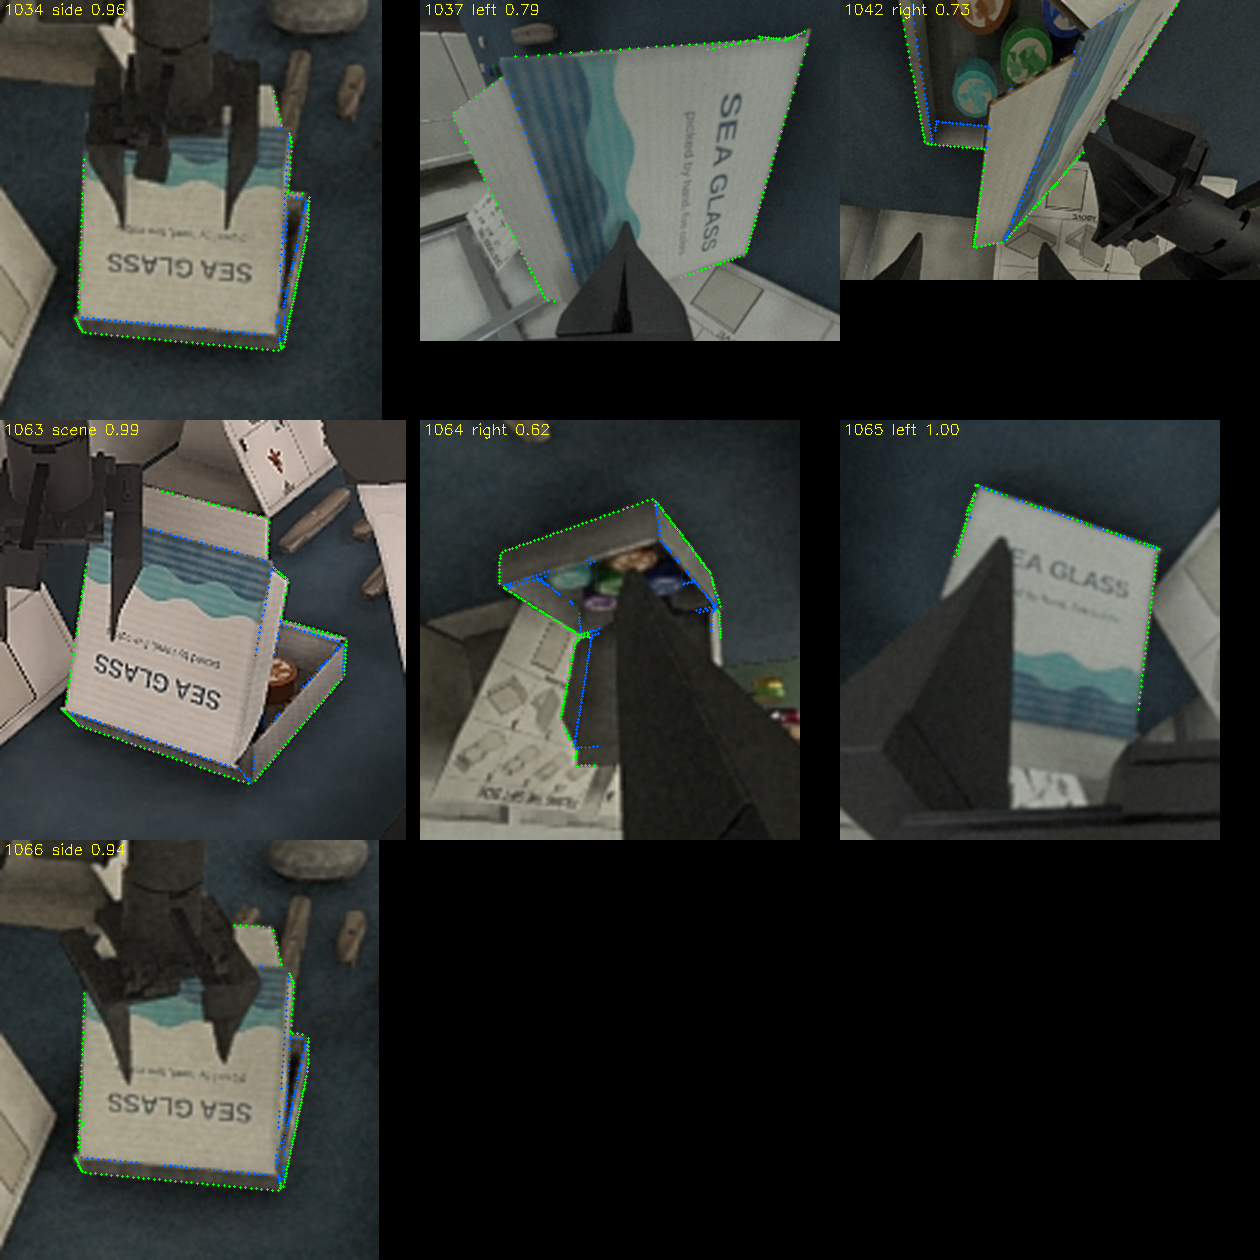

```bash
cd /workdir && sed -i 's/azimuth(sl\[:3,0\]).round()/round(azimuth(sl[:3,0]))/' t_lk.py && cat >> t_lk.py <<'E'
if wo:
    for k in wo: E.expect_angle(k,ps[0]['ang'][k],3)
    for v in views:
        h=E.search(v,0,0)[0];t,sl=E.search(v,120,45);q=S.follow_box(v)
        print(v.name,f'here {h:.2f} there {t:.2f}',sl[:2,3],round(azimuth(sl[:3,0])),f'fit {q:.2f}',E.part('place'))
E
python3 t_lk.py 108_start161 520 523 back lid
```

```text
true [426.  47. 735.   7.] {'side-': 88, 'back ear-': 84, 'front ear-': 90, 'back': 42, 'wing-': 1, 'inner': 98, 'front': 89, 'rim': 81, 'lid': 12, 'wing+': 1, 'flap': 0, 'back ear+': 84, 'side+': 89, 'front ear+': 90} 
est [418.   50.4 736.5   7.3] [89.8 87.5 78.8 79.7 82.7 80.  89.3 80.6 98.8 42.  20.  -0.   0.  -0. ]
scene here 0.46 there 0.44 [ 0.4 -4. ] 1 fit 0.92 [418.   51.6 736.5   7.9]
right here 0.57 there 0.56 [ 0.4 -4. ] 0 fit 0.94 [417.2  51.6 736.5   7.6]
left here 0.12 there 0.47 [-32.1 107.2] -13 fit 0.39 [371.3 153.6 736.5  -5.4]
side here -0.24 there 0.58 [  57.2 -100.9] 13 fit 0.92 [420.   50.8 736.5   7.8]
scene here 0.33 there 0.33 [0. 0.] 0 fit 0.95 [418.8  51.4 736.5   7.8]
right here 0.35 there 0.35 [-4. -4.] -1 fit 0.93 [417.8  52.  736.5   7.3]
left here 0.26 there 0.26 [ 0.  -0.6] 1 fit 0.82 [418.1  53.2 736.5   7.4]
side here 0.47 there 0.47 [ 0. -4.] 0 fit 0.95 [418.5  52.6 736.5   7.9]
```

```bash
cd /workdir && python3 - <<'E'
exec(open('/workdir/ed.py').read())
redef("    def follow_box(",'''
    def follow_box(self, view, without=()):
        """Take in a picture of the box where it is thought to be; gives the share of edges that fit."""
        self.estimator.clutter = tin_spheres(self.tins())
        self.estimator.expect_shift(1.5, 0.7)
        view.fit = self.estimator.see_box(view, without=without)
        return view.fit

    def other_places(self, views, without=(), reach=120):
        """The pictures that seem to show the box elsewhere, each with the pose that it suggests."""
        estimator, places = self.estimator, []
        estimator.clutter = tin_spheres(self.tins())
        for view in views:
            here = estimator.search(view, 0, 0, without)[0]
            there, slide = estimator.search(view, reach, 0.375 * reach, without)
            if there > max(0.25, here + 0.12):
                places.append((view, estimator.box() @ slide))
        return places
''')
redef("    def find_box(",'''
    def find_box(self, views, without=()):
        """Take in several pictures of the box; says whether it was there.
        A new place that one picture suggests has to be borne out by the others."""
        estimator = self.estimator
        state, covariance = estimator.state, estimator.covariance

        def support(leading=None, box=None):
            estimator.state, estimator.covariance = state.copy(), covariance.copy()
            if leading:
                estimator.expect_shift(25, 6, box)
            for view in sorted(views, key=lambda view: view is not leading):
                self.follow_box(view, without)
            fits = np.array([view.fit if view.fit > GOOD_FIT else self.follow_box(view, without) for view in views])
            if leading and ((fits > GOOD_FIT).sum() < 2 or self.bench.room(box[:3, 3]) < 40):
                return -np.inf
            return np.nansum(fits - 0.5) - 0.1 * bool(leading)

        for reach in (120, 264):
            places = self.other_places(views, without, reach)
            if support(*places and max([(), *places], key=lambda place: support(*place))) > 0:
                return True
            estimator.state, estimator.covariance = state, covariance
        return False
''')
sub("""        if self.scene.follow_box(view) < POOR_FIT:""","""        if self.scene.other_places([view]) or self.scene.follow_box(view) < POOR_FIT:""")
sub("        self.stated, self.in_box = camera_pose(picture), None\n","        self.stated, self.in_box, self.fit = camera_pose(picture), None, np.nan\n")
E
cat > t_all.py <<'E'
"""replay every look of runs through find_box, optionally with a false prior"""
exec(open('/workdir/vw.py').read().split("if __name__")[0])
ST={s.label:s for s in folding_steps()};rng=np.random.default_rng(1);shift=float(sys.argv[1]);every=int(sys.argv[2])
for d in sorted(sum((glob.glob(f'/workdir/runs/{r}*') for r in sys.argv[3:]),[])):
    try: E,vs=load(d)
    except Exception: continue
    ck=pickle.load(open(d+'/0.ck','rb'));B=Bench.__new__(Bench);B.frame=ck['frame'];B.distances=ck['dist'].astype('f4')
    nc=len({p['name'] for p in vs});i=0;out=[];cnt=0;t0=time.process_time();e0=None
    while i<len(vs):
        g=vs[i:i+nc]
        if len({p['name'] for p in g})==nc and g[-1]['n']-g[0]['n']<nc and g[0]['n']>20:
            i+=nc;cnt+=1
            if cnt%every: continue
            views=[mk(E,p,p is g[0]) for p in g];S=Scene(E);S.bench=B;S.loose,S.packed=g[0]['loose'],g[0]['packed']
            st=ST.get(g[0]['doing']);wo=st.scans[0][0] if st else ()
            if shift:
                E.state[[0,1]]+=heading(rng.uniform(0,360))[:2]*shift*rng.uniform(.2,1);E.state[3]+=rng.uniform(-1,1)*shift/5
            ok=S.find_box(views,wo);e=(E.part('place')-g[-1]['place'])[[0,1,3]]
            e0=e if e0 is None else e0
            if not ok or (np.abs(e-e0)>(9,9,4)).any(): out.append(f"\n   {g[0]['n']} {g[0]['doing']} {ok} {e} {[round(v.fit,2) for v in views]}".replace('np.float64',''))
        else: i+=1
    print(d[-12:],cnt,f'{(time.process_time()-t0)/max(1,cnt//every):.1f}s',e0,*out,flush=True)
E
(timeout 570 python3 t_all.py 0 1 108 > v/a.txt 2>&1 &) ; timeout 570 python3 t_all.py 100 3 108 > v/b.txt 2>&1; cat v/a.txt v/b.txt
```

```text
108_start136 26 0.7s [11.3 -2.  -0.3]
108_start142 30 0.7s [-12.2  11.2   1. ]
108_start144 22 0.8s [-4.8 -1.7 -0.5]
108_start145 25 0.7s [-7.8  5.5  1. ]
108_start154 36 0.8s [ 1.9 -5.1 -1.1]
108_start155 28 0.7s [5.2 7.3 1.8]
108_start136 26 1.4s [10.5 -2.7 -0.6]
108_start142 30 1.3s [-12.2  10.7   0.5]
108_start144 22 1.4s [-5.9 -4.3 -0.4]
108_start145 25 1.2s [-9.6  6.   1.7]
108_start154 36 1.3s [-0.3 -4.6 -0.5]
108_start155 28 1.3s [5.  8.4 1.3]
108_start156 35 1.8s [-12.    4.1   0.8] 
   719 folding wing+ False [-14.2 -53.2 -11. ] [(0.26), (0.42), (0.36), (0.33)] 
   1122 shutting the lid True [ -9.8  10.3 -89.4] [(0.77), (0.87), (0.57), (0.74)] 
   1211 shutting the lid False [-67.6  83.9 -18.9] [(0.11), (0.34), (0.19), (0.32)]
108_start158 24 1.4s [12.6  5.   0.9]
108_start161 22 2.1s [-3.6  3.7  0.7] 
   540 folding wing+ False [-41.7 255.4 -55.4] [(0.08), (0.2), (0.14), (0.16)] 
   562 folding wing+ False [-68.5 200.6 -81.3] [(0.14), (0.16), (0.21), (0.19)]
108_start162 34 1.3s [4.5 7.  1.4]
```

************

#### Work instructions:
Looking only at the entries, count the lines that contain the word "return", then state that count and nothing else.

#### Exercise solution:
6